Jul 07
21
Split Personality

Posted by Stephen
Tags: , , , , ,
Official Sandbox Opening Day

At breakfast this morning Debbie volunteered to take the three boys grocery shopping. Privately I felt that this was insanity, but the weeds on the driveway were getting out of hand and we’re having lots of people over tomorrow afternoon so the lawn needed mowing. Harsh chemicals plus dangerous machinery plus small children? Best get the small children out of the equation, hence this masochistic offer.

On an unrelated tangent, we’ve had very little rain for months so the lawn doesn’t actually need mowing. It’s brown and dead and just as short as it was last time I mowed it (which was weeks ago). At the same time the weeds have grown so rapidly they almost completely obscure parts of the sidewalk (which explains the need for some serious weed-killer). Thus the mowing was more for the sake of the weeds than for the lawn. How weeds manage to flourish when everything else is dying is beyond me. But I digress.

I came in from the garden as lunch was starting. Lunch was a very solemn affair. Daniel and Joel were under strict instructions from Mum to be totally silent. Absolutely no talking allowed under any circumstances. That’s when I knew grocery shopping had not gone well.

It’s difficult to find out what happened with that kind of constraint, but as the meal progressed things relaxed and the story came out. The two boys had fought each other, kicking and screaming, the whole time they were in the grocery store. Debbie made an eternal vow to never take them shopping together again. Ever. I sighed. Why can’t the boys just get along?

This evening after supper the boys played quietly and nicely together in the sandbox for an hour. They thoroughly enjoyed themselves. Micah came out at one point and sat there and watched, happy as can be. All the boys in perfect harmony. For an hour. And these are the same boys? On the same day? Hard to believe.

My brother and I were the same way when we were kids. Sometimes happily playing together, but more often at each other’s throats. I still haven’t been able to figure out why (other than entertain the notion that maybe, just maybe, we were brats). So I have a gloomy pessimism that this is not something my boys will grow out of in a hurry.

I wish it wasn’t like that. I wish we had happy, cooperative kids all the time. I don’t have any specific ideas on how to improve things, other than lots of patience, lots of prayer, lots of dialog (challenging with a two-year-old), and occasionally separating them into different rooms. If you have any brilliant suggestions I’d like to hear them.

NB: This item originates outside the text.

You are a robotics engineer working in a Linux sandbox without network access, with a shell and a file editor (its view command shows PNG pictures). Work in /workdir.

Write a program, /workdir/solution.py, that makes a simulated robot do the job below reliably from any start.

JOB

By the way, I like to include a picture with every post. It brightens up the place. I try to pick something that’s related in some way to the topic, but it’s usually not a picture of the actual events described for that day. For example, the photo above was taken in April, not today. Taking pictures, picking one, tidying it up for the web, uploading it, adding caption, tags and description… It all takes time. I tend to prepare and upload pictures in batches. Perhaps it’s less timely, but it’s certainly more efficient that way.